Resta ora da pagare il debito contratto per la nuova ala del fabbricato, che costa circa L. 2400. Di queste, 700 già sono state raccolte e i promotori si rivolgono agli amici delle Scuole nella fiducia di avere presto di che estinguere il debito.
Giovanni Cena, Alessandro Marcucci, Antonio Scacco, contadino, Presidente della Soc. di M. S.
[...]

Che avverrà dei poveri Capranicotti, sfrattati dai proprietari? È una questione complessa, molto caratteristica per la lotta degli usi civici che si combatte nel Lazio. E ne riparleremo.
I proprietari non amano la scuola. Inviato di pace, il maestro riesce bensì a sedare le violenze, a impedire fra i contadini le rivolte che hanno insanguinato testé due paesi della provincia romana; ma tali esplosioni, se danno inquietudine al governo, sono forse temute dai feudatari latifondisti? Esse lasciano il tempo che trovano, dopo aver seminato qualche cadavere sulla piazza del municipio, gettato qualche innocente e incosciente in carcere e delle famiglie nella miseria. Molto più temibile è la rivendicazione giudiziaria di diritti usurpati, la discussione e il rifiuto di patti esosi. Intanto non sarebbe meglio l’emigrazione, che interrompe tali diritti, che dà ai ritornati un peculio col quale comprano a prezzi d’usura qualche pezzo di terra, di cui in parte sono proprietari per condominio? Perciò li sfrattano.
I proprietari li hanno anche diffamati, questi poveri contadini. Ottusi, indolenti, aggrappati a poche pratiche agricole primitive, essi devono essere eliminati da un’agricoltura progredita. Ma li hanno messi mai in condizione di mostrare il loro ingegno, la loro iniziativa ? Nelle Americhe non fanno essi uso di risorse miracolose adattandosi alle condizioni di lavoro più avanzate ?
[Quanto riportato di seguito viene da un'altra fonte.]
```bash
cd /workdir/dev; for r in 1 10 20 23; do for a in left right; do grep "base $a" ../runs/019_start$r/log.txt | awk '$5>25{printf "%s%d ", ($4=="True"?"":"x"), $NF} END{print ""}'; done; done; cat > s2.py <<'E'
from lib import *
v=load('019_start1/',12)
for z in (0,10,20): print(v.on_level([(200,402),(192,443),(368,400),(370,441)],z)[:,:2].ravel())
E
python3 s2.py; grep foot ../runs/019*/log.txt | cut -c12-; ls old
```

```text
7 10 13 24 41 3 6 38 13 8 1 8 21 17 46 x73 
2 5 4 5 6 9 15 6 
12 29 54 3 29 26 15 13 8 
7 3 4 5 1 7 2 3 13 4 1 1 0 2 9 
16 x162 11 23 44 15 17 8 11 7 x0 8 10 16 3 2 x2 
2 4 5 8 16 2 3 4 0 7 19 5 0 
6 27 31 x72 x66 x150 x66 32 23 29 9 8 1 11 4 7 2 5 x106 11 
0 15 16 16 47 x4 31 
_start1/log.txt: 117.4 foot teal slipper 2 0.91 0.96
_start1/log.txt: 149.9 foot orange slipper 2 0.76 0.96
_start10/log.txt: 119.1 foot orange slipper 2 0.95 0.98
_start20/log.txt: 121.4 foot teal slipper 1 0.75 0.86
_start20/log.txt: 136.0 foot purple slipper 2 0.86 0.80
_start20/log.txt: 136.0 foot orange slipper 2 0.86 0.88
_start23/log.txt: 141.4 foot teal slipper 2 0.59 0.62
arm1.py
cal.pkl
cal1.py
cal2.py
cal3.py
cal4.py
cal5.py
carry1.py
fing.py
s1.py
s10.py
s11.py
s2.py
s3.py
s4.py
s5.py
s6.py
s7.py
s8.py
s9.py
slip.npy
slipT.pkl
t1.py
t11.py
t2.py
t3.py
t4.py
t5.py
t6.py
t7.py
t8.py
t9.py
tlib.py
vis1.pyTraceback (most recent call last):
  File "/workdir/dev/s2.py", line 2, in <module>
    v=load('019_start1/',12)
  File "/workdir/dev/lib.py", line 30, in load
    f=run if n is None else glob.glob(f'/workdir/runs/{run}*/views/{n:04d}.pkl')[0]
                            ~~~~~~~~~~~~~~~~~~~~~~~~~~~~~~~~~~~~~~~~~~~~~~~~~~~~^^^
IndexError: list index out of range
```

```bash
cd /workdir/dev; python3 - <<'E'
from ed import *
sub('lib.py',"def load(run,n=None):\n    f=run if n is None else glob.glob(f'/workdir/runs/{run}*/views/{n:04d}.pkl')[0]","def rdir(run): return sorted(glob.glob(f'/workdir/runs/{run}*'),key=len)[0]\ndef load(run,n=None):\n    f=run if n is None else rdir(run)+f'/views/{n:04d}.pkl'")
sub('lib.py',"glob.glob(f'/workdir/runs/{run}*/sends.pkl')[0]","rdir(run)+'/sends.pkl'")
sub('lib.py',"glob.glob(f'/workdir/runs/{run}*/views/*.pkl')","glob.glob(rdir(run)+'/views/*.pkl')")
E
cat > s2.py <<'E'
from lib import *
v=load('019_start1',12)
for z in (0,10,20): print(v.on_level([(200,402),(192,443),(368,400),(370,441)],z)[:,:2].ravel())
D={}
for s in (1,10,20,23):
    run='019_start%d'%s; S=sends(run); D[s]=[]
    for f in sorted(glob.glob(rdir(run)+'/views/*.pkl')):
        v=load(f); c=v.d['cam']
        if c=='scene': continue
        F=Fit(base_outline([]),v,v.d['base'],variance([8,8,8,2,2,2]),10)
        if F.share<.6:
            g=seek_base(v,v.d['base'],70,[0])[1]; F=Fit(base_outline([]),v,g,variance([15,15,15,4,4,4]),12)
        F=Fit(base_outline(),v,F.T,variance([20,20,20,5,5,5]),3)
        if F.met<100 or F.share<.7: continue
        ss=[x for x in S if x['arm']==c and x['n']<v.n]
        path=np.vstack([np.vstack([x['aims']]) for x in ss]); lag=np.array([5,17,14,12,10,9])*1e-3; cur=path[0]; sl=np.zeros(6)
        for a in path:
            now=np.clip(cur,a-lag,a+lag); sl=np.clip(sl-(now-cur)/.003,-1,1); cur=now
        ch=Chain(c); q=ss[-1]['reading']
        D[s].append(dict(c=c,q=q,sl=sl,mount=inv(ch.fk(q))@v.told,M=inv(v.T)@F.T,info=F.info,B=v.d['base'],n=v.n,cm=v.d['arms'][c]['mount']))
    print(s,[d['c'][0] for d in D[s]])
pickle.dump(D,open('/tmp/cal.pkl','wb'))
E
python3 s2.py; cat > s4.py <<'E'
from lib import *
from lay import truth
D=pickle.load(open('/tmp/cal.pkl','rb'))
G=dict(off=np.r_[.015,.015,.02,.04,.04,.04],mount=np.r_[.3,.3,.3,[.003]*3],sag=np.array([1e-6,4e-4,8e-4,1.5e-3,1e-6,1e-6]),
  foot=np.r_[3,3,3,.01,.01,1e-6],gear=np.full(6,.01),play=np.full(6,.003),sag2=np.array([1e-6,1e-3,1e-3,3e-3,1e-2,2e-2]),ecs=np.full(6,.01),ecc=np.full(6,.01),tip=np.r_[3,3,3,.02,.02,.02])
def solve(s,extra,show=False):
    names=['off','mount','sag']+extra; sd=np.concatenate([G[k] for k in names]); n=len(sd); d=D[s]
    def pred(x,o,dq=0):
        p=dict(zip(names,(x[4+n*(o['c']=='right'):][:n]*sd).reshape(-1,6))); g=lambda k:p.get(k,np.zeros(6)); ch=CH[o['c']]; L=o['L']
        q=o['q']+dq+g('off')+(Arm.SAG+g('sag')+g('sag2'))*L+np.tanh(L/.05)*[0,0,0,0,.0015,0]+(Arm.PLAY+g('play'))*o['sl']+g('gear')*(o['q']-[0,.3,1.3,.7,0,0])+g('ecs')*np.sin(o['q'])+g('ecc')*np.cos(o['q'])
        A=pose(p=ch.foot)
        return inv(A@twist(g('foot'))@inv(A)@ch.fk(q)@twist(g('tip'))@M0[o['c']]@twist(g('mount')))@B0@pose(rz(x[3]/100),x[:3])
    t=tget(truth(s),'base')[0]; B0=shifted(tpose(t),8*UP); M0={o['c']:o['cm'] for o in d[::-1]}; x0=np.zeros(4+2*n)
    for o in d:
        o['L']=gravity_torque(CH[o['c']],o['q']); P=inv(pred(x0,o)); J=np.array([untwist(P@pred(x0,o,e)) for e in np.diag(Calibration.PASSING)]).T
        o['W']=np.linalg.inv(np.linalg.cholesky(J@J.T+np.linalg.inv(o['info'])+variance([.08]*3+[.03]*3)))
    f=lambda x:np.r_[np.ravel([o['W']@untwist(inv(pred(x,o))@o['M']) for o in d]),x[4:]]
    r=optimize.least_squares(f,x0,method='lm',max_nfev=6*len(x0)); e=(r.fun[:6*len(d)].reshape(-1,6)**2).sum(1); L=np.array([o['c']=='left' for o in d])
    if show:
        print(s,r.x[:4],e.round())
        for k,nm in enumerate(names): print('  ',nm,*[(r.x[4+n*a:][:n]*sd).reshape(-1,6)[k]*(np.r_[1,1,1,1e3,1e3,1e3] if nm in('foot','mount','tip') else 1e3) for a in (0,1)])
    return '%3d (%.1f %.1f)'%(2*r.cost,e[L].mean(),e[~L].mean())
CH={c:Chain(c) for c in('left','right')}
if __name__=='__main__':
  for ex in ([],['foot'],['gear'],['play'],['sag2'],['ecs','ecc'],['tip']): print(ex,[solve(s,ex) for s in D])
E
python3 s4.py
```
Ed essi accorrono alla scuola. Durante sette mesi sessanta scuole dell’Agro romano e delle Paludi pontine raccolgono i nomadi delle Marche, dell’Umbria, dell’Abruzzo e della Campania, uomini e donne di tutte le età, in vagoni ferroviari, in baracche, in capanne, dopo aver faticato tutta la giornata a guadagnarsi da 20 a 30 soldi. Mentre il villaggio di capanne giace intorno nella tenebra, una lampada arde e sotto di essa i padri accanto ai figli guidano la penna sulla carta bianca a formare la parola a compitare il pensiero che li farà liberi.
Noi invidiamo gli uomini che creano quest’azione. Azione sicura, perché individuale e profonda e insieme coesiva; azione immediata che non esclude nessun programma massimo, opera nazionale e insieme largamente umana; opera unitaria. Noi li invidiamo; ed esortiamo tutti i nostri amici che possono, a contribuirvi coll’aiuto e col lavoro.
Già l’ Unità contribuì, due anni or sono, con una sottoscrizione fra gli amici alle prime spese per la scuola di Colle di fuori. Ora occorre ripetere l’aiuto. Gli amici nostri non saranno sordi all’appello.
Noi, anzi, osiamo lanciare fra essi una audace speranza. Vorremmo che la massima parte del denaro necessario a compier l’opera fosse raccolto fra gli amici dell’Unità, in modo che alla prima scuola in muratura dell’Agro romano rimanesse legato il ricordo del nostro piccolo giornale.